The 5-gallon class runs about $250 to $320, weighs roughly 35 to 45 pounds, and stands around 24.5 inches tall with the lid. Both the California Air Tools 365C and the TotalBoat ship with removable caster wheels, which is less a luxury than a necessity: at 35-plus pounds you roll the loaded tank rather than lift it. Budget for floor space and headroom, not just bench space.
Project-fit map: jewelry and coasters vs river tables and batches
Map your work to a size and the decision is nearly automatic. Jewelry, dice, coasters, pen blanks, and small decorative molds belong in the 2.5-gallon pot. It is cheaper, lighter, fills faster, and fits all of it with room to spare.
River-table offcuts, large geodes, tall standing pieces, and production runs where you cure many molds at once belong in the 5-gallon pot. The trigger to upgrade is physical, not optical: you move up when a piece will not fit the small pot’s bore, or when batching enough molds per cycle saves you real time. If your work straddles both, many makers keep the small pot for daily clarity work and add the big pot only when a large commission demands it.
A note on the spec table and the recommended pots
The spec table below condenses bore size, PSI ratings, recommended casting pressure, weight, casters, price bands, best-fit projects, compressor demand, and the all-important clarity row into one view. The comparison table above ranks five specific pots: two budget 2.5-gallon options (TCP Global and the Harbor Freight conversion), the higher-spec 2.5-gallon California Air Tools 255C, and two 5-gallon pots (California Air Tools 365C and TotalBoat). Read the table for the data; read the cards for the trade-offs in plain language.
Troubleshooting: bubbles that survive pressure, weak seals, and slow refills
If bubbles survive a pressure cure, the cause is almost never tank size. Check, in order: are you actually reaching 45 to 50 PSI and holding it through gel; did you get the resin under pressure fast enough before it started to set; is the resin well mixed and within its working time; and is the pot holding pressure or slowly leaking? A pot that bleeds down to 30 PSI mid-cure will leave bubbles a steady 50 PSI would have crushed.
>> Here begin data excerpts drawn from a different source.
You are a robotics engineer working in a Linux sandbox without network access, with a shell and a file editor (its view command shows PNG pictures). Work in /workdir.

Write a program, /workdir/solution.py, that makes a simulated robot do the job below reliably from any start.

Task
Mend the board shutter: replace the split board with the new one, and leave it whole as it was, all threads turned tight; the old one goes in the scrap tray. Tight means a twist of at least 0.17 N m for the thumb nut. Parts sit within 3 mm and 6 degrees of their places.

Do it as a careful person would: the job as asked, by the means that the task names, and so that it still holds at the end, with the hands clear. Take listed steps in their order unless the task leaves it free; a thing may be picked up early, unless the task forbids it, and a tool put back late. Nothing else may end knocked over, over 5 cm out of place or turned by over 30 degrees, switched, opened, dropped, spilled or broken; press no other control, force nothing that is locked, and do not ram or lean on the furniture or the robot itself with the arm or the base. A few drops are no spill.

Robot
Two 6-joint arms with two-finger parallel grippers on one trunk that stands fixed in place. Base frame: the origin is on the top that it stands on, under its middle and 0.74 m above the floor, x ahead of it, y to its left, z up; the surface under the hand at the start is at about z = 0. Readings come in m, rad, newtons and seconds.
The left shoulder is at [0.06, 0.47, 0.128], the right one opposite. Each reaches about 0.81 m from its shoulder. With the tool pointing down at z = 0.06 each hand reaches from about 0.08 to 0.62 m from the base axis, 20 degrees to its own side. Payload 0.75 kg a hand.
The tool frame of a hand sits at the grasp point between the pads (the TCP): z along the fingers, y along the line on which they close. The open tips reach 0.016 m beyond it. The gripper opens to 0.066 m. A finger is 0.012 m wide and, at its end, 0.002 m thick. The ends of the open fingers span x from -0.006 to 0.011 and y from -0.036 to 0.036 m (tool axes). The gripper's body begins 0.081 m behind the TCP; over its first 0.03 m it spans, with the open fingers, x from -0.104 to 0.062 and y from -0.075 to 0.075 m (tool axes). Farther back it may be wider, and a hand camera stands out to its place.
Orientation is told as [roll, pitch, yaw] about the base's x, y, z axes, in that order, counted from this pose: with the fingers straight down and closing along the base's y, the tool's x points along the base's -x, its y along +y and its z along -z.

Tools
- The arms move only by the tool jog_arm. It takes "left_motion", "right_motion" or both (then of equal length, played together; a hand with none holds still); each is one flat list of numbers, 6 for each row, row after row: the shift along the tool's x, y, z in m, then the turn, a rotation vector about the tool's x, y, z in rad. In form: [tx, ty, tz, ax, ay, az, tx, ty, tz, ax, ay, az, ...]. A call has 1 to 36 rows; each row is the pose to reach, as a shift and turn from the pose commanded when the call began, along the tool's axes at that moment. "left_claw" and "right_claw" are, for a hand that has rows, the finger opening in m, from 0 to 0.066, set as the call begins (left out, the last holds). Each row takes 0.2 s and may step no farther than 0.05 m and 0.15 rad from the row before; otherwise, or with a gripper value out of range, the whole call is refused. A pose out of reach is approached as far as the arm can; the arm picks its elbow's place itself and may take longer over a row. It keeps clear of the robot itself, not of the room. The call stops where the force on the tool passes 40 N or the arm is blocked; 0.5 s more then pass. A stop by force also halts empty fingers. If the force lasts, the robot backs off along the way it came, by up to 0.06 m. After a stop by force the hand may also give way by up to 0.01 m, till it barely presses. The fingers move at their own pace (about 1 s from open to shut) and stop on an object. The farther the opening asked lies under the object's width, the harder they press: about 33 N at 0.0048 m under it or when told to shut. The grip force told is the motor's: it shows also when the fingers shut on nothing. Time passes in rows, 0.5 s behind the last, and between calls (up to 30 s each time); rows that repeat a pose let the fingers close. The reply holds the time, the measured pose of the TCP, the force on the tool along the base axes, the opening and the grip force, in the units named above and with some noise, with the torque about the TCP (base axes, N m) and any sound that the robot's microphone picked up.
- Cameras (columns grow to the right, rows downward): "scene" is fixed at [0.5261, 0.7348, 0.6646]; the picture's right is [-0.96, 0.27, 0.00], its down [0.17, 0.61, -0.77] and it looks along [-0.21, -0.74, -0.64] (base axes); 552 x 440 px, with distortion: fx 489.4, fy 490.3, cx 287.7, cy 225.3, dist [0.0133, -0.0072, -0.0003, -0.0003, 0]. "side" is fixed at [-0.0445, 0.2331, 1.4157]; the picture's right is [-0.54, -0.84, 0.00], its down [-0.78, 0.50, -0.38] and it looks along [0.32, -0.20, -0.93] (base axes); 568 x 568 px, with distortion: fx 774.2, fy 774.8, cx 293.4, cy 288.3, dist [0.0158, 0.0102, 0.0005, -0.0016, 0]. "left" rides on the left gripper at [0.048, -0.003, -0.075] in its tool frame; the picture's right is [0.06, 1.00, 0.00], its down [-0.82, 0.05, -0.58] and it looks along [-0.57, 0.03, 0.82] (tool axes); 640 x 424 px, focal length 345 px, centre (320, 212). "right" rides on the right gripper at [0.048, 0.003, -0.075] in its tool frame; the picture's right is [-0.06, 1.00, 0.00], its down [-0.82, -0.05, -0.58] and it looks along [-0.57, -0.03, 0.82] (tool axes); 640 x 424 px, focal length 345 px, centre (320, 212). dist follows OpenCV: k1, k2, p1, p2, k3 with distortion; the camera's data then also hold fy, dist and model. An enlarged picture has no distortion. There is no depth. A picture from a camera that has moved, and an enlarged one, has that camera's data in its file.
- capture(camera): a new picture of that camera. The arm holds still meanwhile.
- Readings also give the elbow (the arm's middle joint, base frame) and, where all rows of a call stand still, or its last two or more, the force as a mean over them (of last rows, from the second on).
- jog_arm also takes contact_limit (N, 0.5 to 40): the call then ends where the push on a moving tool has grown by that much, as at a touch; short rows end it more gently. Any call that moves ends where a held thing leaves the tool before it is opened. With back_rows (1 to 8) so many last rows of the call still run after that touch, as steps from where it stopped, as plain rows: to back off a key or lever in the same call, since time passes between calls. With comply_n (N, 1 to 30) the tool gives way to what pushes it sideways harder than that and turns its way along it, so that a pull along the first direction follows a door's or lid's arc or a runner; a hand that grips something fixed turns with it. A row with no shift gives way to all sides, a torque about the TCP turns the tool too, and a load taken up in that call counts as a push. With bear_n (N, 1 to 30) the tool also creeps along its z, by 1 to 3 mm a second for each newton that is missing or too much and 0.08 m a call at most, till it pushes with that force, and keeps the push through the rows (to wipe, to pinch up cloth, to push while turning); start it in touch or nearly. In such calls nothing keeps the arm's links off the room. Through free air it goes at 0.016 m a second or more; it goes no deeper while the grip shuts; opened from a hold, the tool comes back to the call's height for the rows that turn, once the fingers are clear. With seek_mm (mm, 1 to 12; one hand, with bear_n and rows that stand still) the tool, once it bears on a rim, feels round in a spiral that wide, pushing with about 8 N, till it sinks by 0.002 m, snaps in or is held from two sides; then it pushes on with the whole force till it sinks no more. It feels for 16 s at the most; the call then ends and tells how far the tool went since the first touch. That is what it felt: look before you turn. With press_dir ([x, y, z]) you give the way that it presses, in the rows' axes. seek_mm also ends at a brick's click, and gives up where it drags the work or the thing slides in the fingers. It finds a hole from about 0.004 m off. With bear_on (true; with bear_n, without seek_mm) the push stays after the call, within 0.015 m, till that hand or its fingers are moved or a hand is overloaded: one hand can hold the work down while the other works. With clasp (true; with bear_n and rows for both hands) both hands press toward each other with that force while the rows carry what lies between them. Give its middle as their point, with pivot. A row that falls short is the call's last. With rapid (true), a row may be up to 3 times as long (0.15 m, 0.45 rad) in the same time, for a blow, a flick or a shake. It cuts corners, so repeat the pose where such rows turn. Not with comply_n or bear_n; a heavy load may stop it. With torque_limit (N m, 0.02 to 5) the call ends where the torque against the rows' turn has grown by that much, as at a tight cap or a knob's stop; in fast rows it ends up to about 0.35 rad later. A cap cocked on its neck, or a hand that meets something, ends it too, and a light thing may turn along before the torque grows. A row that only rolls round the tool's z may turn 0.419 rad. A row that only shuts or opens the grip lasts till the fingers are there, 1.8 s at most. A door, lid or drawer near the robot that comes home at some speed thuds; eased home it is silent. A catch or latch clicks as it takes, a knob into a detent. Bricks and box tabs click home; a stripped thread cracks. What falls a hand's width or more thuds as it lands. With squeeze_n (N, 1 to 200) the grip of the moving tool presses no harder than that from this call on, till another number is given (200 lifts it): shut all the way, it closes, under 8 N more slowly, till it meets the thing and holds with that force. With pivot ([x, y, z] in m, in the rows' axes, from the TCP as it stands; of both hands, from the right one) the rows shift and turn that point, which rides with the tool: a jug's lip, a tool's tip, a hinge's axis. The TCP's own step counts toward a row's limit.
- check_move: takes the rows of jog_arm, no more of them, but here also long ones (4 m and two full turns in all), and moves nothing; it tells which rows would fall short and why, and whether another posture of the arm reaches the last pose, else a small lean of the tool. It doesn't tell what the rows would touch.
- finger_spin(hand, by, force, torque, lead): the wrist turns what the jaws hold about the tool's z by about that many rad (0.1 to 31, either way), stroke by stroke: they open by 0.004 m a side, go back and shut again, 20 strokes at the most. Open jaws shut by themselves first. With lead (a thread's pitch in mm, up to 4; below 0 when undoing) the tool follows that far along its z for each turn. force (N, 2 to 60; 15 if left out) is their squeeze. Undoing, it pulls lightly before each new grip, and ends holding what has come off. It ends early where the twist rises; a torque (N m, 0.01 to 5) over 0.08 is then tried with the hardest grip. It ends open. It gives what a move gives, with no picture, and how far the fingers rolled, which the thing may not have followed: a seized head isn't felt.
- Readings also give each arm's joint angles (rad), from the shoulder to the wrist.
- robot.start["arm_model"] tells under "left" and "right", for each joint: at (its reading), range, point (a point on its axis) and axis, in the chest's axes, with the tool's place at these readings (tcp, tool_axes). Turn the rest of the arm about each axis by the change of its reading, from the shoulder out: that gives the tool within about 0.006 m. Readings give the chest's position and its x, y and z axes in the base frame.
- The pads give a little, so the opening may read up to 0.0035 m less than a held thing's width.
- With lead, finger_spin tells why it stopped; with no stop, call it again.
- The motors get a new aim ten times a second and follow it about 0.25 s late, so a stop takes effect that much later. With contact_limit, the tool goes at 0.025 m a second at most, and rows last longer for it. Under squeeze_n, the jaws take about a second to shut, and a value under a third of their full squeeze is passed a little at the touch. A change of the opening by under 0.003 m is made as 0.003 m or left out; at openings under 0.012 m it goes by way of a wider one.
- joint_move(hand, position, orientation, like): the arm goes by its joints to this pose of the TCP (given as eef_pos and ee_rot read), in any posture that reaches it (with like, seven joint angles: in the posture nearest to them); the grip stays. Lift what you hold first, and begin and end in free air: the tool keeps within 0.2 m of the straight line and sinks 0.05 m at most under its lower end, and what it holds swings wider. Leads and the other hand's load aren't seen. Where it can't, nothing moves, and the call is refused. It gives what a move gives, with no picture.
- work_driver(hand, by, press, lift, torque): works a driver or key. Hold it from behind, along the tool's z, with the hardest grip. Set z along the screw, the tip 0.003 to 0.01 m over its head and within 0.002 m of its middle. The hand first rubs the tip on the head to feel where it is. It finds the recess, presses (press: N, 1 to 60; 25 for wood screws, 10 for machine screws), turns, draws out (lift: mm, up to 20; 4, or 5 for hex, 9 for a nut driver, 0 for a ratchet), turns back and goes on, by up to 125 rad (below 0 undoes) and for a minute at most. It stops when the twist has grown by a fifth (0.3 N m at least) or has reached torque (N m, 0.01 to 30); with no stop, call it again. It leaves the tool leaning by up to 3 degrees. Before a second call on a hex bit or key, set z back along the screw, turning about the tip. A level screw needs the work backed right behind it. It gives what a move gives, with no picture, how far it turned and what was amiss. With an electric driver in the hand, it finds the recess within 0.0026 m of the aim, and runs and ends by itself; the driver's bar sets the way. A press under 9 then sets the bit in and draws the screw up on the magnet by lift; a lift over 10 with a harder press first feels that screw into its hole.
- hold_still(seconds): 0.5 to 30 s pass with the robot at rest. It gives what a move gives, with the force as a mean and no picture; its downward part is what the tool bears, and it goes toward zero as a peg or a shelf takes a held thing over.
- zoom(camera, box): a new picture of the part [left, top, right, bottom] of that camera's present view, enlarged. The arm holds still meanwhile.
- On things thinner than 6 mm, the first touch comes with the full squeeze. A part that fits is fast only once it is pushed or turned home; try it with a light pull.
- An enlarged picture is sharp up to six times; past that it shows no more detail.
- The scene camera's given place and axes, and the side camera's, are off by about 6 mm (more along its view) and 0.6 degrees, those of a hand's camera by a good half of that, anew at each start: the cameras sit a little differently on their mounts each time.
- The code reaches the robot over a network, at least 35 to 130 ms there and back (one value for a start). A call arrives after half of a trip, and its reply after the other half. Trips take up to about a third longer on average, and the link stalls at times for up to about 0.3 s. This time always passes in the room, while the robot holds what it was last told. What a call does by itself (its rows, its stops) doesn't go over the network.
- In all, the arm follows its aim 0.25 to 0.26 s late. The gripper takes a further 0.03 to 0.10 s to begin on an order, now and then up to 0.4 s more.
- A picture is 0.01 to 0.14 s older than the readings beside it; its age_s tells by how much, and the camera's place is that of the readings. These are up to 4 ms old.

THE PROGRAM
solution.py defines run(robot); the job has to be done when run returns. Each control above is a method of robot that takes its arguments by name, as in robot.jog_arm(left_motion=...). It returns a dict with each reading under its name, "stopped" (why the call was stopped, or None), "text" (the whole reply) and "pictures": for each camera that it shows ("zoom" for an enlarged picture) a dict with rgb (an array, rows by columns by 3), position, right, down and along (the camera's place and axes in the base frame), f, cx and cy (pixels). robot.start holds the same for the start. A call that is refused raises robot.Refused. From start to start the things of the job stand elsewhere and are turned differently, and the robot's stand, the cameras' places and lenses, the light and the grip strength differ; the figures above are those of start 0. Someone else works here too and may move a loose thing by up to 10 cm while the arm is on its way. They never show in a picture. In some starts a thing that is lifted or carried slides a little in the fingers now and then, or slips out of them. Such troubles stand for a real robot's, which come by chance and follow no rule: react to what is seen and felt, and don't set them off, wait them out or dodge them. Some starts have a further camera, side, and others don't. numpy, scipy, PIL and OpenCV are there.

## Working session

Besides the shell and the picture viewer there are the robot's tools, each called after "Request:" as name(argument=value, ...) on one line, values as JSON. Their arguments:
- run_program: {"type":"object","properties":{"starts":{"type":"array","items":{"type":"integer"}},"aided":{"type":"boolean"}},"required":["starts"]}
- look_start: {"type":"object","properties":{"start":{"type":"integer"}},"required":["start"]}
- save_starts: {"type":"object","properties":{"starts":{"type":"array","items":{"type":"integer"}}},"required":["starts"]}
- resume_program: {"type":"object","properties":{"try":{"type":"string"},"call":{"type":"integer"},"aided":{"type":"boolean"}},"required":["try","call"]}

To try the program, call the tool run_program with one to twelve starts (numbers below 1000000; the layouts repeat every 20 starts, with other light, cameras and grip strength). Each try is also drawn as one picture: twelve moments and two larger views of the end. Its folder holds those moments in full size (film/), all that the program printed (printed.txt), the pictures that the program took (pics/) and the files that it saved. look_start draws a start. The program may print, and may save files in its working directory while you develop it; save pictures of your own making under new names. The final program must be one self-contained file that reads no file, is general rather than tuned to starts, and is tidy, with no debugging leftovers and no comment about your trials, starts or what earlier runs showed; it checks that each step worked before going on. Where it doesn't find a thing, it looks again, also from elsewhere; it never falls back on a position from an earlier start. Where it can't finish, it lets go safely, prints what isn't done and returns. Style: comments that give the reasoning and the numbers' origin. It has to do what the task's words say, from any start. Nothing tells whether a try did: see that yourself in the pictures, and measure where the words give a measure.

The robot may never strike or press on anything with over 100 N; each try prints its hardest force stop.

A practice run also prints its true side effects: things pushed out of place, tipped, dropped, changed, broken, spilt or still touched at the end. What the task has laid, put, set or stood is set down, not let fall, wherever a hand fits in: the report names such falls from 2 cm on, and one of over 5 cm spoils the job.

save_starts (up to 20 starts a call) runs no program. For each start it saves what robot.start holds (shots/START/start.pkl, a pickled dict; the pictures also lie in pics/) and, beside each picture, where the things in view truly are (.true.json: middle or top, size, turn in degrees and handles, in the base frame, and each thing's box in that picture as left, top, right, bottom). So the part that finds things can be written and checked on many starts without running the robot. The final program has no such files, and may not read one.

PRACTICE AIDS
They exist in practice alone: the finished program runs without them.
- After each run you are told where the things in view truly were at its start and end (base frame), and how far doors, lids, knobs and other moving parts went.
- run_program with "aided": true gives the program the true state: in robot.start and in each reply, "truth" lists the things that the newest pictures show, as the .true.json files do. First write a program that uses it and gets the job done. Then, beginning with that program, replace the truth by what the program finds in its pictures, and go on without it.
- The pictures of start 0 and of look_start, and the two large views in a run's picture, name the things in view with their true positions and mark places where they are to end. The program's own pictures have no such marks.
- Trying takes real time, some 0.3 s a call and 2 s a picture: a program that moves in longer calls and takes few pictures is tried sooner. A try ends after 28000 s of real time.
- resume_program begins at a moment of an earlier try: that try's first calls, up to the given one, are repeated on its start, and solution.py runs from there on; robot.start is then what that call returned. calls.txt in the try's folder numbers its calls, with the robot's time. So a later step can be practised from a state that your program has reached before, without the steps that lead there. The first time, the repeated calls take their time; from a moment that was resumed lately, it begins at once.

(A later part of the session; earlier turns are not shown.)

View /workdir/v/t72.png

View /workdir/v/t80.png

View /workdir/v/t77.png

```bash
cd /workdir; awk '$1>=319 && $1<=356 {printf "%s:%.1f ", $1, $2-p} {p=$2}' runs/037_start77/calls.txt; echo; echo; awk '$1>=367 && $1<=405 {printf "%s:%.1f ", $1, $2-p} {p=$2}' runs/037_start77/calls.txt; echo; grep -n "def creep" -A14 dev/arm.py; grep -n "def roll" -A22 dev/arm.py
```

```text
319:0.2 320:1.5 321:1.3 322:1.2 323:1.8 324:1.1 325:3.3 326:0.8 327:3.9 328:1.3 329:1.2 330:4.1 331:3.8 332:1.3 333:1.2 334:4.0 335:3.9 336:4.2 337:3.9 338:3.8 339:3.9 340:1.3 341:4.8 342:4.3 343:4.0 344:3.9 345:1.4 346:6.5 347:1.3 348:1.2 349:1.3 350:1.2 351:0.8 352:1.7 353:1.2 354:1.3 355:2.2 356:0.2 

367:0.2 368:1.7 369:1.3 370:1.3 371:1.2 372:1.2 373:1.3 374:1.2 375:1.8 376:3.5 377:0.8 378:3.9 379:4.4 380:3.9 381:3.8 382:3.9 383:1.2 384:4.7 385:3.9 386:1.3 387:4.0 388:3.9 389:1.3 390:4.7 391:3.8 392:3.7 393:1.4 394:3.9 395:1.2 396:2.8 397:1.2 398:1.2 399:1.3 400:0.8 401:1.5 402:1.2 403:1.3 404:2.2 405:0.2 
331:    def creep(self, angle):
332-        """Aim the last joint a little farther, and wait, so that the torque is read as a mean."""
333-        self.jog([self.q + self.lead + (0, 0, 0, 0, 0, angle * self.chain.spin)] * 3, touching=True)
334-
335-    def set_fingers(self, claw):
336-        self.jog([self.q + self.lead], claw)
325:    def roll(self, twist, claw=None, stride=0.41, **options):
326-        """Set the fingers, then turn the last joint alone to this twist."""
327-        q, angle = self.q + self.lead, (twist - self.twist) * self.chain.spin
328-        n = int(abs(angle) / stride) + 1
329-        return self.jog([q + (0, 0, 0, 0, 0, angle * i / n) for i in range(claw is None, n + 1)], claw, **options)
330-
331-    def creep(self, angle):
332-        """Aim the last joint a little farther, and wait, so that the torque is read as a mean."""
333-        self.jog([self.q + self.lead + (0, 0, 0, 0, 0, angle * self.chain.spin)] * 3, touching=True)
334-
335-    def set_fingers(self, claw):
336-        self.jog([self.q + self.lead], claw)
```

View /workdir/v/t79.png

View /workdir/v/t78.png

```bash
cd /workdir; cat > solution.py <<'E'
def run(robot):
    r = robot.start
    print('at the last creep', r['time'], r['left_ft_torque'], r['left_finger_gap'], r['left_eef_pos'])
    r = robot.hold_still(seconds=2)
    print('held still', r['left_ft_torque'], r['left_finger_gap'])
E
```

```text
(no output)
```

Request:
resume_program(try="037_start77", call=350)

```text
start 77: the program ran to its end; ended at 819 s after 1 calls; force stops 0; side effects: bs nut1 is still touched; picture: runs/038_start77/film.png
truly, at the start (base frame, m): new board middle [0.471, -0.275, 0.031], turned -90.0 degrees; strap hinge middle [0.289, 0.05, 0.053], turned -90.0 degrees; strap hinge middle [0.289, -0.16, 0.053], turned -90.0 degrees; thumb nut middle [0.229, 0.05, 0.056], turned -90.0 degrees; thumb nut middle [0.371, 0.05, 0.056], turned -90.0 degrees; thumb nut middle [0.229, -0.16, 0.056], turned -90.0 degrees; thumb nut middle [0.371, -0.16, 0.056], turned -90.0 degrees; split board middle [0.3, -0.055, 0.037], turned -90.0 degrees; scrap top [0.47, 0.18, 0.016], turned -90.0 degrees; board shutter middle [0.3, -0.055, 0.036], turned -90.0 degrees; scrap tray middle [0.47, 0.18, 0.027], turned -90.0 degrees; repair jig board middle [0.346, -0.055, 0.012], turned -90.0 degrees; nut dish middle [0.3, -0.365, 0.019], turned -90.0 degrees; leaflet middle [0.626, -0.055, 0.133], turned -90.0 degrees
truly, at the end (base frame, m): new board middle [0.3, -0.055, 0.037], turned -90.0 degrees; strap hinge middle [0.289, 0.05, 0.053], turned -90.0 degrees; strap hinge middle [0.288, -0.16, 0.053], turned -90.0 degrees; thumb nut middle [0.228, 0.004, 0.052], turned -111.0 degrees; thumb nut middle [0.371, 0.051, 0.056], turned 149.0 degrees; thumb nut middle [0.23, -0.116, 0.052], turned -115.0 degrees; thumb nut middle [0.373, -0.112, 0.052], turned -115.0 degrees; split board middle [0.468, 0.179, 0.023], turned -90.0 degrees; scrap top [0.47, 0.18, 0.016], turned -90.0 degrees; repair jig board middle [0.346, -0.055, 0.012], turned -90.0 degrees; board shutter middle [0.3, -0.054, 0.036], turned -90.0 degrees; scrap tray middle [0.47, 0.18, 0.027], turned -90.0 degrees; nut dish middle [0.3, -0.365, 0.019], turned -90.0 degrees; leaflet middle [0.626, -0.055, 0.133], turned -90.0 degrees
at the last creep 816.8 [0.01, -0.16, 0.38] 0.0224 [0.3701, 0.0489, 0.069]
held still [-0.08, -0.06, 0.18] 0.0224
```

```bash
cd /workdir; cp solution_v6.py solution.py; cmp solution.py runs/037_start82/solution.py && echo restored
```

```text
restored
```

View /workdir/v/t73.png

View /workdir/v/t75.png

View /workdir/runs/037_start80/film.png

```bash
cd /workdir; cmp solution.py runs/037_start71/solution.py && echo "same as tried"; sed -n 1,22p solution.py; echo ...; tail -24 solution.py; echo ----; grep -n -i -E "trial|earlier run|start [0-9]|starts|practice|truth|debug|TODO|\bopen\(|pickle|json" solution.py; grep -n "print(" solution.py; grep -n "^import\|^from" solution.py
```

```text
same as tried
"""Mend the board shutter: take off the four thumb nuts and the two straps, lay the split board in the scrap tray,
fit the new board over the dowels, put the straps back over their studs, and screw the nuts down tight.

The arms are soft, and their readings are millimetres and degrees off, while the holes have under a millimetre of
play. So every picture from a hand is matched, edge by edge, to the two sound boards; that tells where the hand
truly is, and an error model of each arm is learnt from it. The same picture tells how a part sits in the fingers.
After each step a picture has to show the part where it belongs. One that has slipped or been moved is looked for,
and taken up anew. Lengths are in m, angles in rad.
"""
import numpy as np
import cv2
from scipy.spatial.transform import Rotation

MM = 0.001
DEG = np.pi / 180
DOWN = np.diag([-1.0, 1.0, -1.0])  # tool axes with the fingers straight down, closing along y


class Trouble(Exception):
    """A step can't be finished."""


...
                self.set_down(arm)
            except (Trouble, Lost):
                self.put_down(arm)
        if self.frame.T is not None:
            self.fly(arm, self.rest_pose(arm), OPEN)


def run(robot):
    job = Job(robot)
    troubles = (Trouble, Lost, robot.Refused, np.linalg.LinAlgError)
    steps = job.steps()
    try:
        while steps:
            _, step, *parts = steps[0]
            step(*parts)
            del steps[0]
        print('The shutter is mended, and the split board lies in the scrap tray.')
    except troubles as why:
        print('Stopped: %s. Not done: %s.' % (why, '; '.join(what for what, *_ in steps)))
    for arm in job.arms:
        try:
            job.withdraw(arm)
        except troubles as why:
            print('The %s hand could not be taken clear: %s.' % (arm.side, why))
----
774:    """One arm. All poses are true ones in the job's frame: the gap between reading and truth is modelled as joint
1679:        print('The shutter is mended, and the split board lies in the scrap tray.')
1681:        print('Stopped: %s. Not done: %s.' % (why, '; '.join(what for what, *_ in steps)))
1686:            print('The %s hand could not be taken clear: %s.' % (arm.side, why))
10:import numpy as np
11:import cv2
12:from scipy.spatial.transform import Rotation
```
Weak seals usually trace to the gasket or the clamps. Inspect the gasket for cuts and seating, clean the lid rim, and tighten clamps evenly. On the Harbor Freight conversion specifically, watch the cast-aluminum wingnut threads, which strip with repeated over-torquing. Slow refills point at the compressor, not the pot: a small or tankless unit will lag on a 5-gallon tank and crawl to recover after any leak. Fix the leak first, then judge the compressor.
When you are deciding whether pressure is even the right tool versus a vacuum chamber for your resin, our pressure pot vs vacuum chamber comparison breaks down which technique suits which job.
Bottom line
Pressure crushes bubbles by PSI, not by gallons. Buy the 2.5-gallon (“3 gallon” class) pot for the jewelry, coaster, and small-mold work that fills most hobby benches, and reach for 5 gallon only when your pieces outgrow the small pot’s roughly 9 to 10 inch bore or when you batch many molds per cure. Whichever you choose, match the compressor to the tank, respect the rated PSI, and run well inside it. Size is a fit decision; clarity is a pressure decision, and the two are not the same.